= Jesper Lützen =

Danish mathematician (born 1951)

Jesper Lützen (born 8 October 1951 in Svendborg) is a Danish historian of mathematics and the physical sciences.

==Biography==
Lützen graduated in mathematics (with a minor in physics) in 1976 from Aarhus University, where he also earned his PhD in 1980 in the history of science under the supervision of Kirsti Andersen. In 1980 he was a visiting scholar at Yale University (studying under Asger Aaboe) and became a temporary lecturer (a temporary assistant professor position) at Odense University and from 1985 a lecturer at the University of Copenhagen. In 1990 he received his habilitation (Doctor Scientiarum) from the University of Copenhagen. There he has been a lecturer since 1989 and since 2005 a professor of mathematics history at the University of Copenhagen's Faculty of Mathematics. He has been a visiting scholar at Utrecht (studying with Henk Bos) and at several other places: Paris, MIT's Dibner Institute, the Mittag-Leffler Institute of the Royal Swedish Academy of Sciences, the California Institute of Technology, the University of California, Santa Barbara, and the University of Toronto.

Lützen's research deals with the prehistory of distributions (before their precisely defined introduction by Sergei Sobolev around 1936 and Laurent Schwartz around 1950), as well as Joseph Liouville (whose biography he wrote) and Heinrich Hertz and Hertz's mechanics. The prehistory of the theory of distributions was also the topic of Lützen's dissertation.

He is a co-editor of the Archive for History of Exact Sciences, Historia Mathematica, and the Revue d'histoire des mathématiques, as well as Springer Verlag's book series Archimedes: New Sources and Studies in the History of Mathematics and Physical Sciences with series editor Jed Buchwald.
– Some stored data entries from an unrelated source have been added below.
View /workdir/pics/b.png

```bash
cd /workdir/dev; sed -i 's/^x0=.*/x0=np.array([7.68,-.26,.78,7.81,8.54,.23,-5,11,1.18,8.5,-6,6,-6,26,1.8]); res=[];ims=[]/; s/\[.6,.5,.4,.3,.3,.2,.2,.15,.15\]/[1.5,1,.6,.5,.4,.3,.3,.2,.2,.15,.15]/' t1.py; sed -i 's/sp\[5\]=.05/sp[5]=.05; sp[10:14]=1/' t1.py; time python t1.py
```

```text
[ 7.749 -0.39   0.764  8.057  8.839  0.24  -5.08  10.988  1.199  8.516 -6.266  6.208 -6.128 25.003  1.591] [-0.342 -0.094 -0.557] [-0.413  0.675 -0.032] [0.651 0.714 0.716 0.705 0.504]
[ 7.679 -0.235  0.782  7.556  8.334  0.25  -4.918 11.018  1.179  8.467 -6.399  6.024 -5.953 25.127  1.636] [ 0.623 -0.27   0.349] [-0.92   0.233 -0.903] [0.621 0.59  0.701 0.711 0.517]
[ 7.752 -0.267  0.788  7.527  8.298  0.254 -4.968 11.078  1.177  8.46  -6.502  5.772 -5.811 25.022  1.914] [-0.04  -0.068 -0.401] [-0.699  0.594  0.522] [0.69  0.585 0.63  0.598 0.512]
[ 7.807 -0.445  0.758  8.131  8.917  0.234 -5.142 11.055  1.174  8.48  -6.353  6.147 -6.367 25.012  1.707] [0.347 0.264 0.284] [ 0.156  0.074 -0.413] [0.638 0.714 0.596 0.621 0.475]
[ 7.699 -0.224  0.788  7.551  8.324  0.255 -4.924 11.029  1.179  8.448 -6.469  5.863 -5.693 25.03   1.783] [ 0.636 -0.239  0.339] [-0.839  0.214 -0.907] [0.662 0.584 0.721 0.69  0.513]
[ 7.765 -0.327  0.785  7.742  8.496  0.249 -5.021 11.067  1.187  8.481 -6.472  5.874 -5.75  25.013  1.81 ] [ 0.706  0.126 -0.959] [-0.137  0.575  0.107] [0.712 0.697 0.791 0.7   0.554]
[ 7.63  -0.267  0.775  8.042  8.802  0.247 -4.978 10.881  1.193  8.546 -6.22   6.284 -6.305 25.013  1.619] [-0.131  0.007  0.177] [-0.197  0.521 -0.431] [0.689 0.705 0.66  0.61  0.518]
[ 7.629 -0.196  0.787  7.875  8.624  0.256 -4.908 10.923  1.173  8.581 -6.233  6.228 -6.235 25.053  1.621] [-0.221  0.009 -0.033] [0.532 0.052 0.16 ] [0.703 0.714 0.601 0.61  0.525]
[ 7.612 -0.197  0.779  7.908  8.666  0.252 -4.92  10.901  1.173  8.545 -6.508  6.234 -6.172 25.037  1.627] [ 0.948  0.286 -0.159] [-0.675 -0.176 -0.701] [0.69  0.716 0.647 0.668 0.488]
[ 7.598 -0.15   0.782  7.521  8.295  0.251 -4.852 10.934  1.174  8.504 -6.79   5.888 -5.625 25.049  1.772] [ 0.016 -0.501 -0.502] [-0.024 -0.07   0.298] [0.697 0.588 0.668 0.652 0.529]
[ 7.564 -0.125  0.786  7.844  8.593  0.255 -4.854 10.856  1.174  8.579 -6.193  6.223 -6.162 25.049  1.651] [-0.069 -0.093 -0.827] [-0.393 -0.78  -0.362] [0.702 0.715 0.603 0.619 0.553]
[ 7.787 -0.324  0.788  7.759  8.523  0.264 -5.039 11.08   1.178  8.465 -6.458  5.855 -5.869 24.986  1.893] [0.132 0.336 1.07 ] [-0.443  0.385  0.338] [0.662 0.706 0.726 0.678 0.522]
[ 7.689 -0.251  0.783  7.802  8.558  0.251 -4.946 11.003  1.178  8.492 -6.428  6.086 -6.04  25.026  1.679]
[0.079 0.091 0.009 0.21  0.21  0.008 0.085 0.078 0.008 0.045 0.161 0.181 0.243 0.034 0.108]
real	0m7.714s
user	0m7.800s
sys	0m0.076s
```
In 1990, Lützen was an Invited Speaker at the International Congress of Mathematicians in Kyoto. Since 1993 he has been a full member of the International Academy of the History of Science (previously a corresponding member since 1988). He is, since 1986, a member of the Danish National Committee for the History and Philosophy of Science and is, since 1990, the Danish representative in the International Commission on the History of Mathematics. He was elected in 1996 a member of the Royal Danish Academy of Sciences and Letters and in 2012 a Fellow of the American Mathematical Society. He is a member of the USA-based History of Science Society and a member of the Danish Mathematical Society. He is also a member of the Danish Society for the History of Science, whose president he was from 1995 to 2006 and whose secretary he has been since 2007.

He is married since 1990 and has three daughters.

==Selected publications==
- Mechanistic images in geometric form: Heinrich Hertz's principles of mechanics, Oxford University Press 2005
- The Prehistory of the Theory of Distributions, Studies in the History of Mathematics and the Physical Sciences, Volume 7, Springer Verlag 1982; Lützen, J. (2012). "Dover reprint"
- Joseph Liouville 1809–1882. Master of pure and applied mathematics, Springer Verlag 1990
- Heaviside's operational calculus and the attempts to rigorise it, Archive for History of Exact Sciences, Volume 21, 1979, pp. 161–200 (See Oliver Heaviside.)
- "Euler's vision of a general partial differential calculus for a generalized kind of function." Mathematics Magazine 56, no. 5 (1983): 299–306
- "Sturm and Liouville's work on ordinary linear differential equations. The emergence of Sturm-Liouville theory." Archive for History of Exact Sciences 29, no. 4 (1984): 309–376
- with Henk Bos and Kirsti Andersen: Træk af den matematiske analyses historie: En antologi af kilder og sekundær litteratur, Center for Vidensskabstudier, Aarhus University, 1987
- with H. Bos and K. Andersen: Træk af den ikke-Euklidiske geometris historie, University of Aarhus, Center for Vidensska Studies, 1997
- Interactions between mechanics and differential geometry in the 19th century, Archive for History of Exact Sciences, Vol. 49, 1995, pp. 1–72.
- "Chapter 6. The foundation of analysis in the 19th century" by Jesper Lützen in A History of Analysis edited by Hans Niels Jahnke, American Mathematical Society/London Mathematical Society, 2003, 155–195; translated from the original German of Geschichte der Analysis, Spektrum Akademische Verlag, 1999.